Suhan chimes in: "The American people have had their brains washed, of course. And they always do what the Jews tell them to do."
It is important to point out that the Erdogan Government has generally respected Turkey's secularism, although it did mount an abortive effort to make adultery a criminal offence. It has said many times it does not want to transform Turkey into an Islamic state. There is no reason the conspiracy theories about the Erdogan Government should be any more true than the crazy conspiracy theories I hear about the US or Israel. But they are all pulsating through Turkish society.
The real question is whether Turkey's secularism and democracy represent the future of the Middle East or whether in 20 years people will look back on the Istanbul of today as a lost paradise of liberalism.
Soli Ozel, of Bilgi University, does not attend my focus group in the New York Bagel Factory but his analysis of Turkish politics helps explain the focus group's prejudices and complaints.
I meet Ozel in the coffee shop of the Ritz Carlton Hotel, overlooking the Bosporus. Istanbul is such a sensuous and beautiful city, with its Ottomon mosques and palaces, its Byzantine churches and its many synagogues, that you wonder why anyone bothers with politics.
Ozel, a thoughtful Jewish academic who reports he has never suffered any "egregious prejudice", says: "The single most dangerous thing in this country now is the rise of xenophobic, anti-Western nationalism, coming from both nationalists and former leftists who are now like national socialists. This Government doesn't understand this and can't ride this wave. It might be destroyed by it.
"The US destroyed Saddam Hussein's regime in Iraq and in the process it destroyed the British-imposed system of Sunni dominance in this region. This is creating a backlash among Sunni Muslims in this country [most Turks are Sunnis], who feel a solidarity for Iraqi Sunnis. Sunni sentiment and nationalism are very related to each other. This Government's conversion to a liberal democratic posture is more a function of political expediency than deep conviction."
Another Bilgi academic, Emre Bogen, also links what he sees as Turkish paranoia to Iraq: "There is growing paranoia in Turkey regarding the US. You hear a kind of primitive, paranoid, anti-American conspiracy everywhere. In Iraq the Turkish people witnessed the scandalous sight that the army of Saddam was only good for fighting civilians.
"Now, something we never say is that most Iraqi people are not keen on fighting the Americans. So you do not even have a good national liberation movement to back against the Americans. So all that is left is paranoia."
Turkey has a long land border with Iraq and will be crucial to its future. The hardheads in the Turkish Government, and especially the military, want the US to succeed in Iraq because US success means a stable Iraq on Turkey's border.
But Turkey's main priority remains preventing the establishment of a Kurdish state in northern Iraq and preventing any support from inside Iraq for Kurdish militancy or terrorism in Turkey.
Western intelligence believes there are Sunni terrorist groups linked to al-Qa'ida active in Turkey, although there has been no repeat of the terrible terrorist bombings in Istanbul, of the British consulate and two synagogues, in November 2003.
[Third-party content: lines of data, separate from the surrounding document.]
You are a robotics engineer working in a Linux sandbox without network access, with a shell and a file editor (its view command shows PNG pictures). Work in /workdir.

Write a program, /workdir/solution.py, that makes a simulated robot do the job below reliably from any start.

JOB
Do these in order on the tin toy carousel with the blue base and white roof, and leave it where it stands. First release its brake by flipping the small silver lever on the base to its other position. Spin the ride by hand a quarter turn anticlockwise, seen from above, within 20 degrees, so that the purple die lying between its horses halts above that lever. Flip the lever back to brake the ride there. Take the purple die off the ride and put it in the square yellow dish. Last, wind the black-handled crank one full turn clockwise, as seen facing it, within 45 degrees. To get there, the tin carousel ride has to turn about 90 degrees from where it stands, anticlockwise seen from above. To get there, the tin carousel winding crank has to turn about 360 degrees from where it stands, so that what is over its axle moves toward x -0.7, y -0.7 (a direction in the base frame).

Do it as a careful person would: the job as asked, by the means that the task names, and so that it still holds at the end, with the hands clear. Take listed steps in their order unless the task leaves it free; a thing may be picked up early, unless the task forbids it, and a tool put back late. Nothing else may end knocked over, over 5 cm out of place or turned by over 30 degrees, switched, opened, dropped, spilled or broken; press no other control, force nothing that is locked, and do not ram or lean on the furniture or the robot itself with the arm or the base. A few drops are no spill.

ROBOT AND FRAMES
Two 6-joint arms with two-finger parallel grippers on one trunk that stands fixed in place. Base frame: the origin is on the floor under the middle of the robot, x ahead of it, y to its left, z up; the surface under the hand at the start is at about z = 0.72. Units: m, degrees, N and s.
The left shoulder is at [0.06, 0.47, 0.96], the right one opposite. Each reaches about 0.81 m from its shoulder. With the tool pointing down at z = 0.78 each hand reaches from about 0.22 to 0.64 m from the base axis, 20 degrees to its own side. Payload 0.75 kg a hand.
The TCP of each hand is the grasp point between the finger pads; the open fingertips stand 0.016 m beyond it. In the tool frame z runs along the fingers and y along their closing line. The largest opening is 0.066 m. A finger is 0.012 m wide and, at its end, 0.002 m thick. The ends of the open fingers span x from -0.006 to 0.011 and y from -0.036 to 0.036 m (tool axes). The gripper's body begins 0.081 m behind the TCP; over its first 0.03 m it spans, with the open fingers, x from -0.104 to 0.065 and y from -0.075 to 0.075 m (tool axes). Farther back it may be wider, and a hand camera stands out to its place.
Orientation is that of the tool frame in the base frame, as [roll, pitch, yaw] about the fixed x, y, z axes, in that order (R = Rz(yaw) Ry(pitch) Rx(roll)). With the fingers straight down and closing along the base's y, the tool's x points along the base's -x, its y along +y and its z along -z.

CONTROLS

Nonetheless, Western sources have great confidence in the Turkish military.
Australia, too, has come to understand Turkey's growing strategic and economic importance (economic growth has boomed in the past two years). It is highly likely that Australia will sign a defence co-operation treaty with Turkey later this year, perhaps when John Howard visits for Anzac Day, which would be one of the few such agreements we have with Muslim countries. This would provide for military co-operation and exchange of officers at staff colleges and the like.
The real battle for Turkey is the battle for Turkish hearts and minds.
The coffee shops of Istanbul and Ankara, and Izmir and Kars, and the vast, fertile farms of Anatolia, through which conflicting, mad conspiracy theories swirl, in competition with more sane and liberal politics, are as much a battleground for the future of democracy and moderate Islam in the Middle East as is the Sunni triangle in Iraq.
And the outcome, perhaps, is almost as uncertain.